We didn’t have sterile packs in those days, so all the instruments had to be sterilised and trolleys set up and Heaven help you if something was forgotten.  I resolved to get to know those two operations backwards.  This backfired somewhat - the surgeon was so impressed when we came to do the ops he asked Matron if I could be transferred to his theatre in the Main Hospital.  Not bloody likely I thought.  Matron agreed that as our time in Sheffield was soon to end it wasn’t worth uprooting me again.  The little theatre was not very busy and I spent a lot of time cleaning and sorting out cupboards.  One day I came across a bottle containing a brightly coloured liquid and idly removed the stopper to smell it.

My head started to swim and I heard a loud thumping noise.  Eek! I realised it must be an anaesthetic liquid, replaced the stopper and kept well away from that cupboard in future.

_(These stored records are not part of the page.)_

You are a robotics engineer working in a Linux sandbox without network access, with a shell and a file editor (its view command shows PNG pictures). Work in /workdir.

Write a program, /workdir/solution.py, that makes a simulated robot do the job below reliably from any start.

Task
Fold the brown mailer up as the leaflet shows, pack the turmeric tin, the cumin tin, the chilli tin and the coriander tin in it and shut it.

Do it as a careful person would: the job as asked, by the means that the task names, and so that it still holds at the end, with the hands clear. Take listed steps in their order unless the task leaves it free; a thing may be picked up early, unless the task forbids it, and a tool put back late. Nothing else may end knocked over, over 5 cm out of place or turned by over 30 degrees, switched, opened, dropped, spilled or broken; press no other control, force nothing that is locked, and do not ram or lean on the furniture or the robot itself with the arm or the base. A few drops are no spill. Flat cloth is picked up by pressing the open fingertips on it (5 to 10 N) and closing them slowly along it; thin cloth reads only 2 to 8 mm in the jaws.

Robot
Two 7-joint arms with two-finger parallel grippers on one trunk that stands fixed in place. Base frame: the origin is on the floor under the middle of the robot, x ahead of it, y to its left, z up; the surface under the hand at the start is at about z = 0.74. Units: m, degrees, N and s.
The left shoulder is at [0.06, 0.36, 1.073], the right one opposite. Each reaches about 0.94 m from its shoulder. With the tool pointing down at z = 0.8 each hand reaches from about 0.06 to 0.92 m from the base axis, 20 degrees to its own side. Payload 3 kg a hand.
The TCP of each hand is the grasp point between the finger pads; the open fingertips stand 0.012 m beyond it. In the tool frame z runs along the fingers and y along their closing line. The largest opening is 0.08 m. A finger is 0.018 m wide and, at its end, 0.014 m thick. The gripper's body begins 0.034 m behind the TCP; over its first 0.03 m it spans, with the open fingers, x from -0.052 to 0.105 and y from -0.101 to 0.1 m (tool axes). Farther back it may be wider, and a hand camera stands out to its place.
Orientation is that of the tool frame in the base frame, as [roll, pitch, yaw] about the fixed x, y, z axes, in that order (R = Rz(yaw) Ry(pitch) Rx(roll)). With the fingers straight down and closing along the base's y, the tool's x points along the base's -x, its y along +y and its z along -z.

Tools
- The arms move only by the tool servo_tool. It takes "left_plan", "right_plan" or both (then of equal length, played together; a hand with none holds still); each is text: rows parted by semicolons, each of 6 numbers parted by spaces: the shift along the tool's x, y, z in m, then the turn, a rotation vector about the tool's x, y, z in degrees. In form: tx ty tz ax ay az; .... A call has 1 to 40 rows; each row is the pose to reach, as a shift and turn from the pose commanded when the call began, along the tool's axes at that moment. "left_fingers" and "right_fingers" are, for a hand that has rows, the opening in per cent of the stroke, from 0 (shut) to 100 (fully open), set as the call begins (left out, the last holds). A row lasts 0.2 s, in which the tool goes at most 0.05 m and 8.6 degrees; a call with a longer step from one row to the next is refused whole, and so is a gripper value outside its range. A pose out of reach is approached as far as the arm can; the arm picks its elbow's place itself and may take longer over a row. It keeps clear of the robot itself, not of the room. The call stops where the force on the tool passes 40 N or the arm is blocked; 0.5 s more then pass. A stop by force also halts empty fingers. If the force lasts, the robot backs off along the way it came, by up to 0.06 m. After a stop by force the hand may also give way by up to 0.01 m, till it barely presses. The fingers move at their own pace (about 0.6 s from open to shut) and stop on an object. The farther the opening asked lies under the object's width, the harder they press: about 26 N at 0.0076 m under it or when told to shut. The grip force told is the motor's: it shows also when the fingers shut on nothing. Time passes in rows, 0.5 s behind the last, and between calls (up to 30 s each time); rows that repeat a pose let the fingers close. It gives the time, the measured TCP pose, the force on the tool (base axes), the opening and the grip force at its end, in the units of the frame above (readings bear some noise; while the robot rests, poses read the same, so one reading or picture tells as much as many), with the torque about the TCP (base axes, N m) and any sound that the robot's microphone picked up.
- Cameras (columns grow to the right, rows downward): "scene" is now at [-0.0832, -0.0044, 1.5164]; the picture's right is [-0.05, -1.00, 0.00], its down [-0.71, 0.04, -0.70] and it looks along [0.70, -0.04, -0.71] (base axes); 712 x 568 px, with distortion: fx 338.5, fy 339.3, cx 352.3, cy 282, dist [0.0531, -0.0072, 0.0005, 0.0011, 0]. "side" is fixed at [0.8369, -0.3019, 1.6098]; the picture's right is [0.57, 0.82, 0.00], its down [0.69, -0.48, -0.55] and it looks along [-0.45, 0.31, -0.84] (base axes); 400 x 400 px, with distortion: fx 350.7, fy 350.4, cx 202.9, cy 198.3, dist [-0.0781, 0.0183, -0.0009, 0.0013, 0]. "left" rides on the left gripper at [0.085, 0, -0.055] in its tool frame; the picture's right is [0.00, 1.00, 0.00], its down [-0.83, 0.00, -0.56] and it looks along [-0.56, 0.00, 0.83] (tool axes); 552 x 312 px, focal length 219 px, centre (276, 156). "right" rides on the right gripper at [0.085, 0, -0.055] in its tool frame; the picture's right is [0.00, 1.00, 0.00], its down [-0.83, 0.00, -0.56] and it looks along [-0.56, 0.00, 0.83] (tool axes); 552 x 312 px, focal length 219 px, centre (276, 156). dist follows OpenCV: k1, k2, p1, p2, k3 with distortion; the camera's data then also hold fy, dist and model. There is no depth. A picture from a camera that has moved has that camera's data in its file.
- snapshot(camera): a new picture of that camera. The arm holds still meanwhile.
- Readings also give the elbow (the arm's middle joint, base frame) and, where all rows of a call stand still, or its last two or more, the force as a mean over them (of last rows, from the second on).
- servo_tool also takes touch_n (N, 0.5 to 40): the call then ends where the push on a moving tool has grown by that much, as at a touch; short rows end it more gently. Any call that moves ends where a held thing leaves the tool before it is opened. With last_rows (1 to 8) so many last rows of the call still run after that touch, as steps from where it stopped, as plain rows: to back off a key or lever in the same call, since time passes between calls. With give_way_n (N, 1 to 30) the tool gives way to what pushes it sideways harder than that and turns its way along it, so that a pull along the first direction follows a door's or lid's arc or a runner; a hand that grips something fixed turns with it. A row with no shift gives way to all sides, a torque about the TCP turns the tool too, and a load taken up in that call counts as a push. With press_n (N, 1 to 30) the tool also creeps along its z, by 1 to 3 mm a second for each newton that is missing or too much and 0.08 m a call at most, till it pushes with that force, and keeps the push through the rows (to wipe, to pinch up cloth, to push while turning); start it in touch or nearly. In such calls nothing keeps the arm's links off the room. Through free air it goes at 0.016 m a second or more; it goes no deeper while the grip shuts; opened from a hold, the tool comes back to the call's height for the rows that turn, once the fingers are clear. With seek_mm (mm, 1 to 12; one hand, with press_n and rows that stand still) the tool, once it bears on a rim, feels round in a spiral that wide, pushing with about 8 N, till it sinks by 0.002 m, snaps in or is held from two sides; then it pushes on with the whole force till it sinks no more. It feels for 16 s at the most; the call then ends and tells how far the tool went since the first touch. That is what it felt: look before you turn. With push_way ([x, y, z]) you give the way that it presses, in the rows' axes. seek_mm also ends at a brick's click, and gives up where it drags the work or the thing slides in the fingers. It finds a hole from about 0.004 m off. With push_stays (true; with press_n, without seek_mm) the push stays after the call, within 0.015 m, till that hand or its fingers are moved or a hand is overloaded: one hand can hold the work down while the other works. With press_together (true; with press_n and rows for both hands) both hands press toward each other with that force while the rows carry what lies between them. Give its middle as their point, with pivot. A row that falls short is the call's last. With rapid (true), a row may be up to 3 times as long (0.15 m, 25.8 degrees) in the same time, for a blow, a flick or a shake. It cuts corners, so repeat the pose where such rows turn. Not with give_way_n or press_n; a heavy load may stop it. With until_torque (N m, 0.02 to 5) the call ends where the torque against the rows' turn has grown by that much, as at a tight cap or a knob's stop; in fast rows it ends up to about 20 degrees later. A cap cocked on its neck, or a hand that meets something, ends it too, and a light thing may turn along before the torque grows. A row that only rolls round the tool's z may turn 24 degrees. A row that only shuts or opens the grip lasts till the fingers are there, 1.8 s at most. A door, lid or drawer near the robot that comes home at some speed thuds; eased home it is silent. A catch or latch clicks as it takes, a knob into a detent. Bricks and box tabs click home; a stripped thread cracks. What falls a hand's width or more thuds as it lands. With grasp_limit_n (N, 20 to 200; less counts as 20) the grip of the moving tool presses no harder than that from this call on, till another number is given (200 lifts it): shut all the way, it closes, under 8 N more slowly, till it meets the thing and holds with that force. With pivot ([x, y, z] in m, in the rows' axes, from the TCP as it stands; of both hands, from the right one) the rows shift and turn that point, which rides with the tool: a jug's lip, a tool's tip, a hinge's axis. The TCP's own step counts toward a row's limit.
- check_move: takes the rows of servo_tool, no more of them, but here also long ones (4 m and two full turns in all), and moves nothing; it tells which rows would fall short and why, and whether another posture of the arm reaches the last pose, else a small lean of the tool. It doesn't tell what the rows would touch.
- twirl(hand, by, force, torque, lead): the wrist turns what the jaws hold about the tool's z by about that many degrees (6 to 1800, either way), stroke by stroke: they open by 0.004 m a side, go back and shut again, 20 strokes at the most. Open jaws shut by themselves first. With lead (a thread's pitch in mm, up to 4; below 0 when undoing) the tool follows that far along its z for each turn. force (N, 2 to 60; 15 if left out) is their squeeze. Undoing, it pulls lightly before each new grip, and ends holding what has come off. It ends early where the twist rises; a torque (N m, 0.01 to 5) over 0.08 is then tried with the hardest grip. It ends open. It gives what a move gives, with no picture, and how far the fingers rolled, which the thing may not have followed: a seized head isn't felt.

William and I loved to go to the cinema and one film that made a great impression on me at this time was Tennessee Williams’ ‘Streetcar named Desire,’ starring Vivien Leigh and Marlon Brando.  It was electrifying.  No-one ever came close to Marlon in his prime, and although Vivien’s beauty was fading she proved once and for all that she could teach Larry a thing or two about screen acting.  I felt such empathy with the character Blanche Dubois –I had had a sort of break-down as a very young girl and was convinced at that time I would either have an early death or end up incarcerated in a mad house.  Happily I got it wrong – so far anyway.

Time to pack up and return to Manchester.  William was coming to the end of his training, I had to find a job and we both had to find somewhere to live.  We’d made the best of our tiny eyrie but sleeping in a rickety old put–u-up in a tiny one -room flat has a limited charm.  Fingers crossed.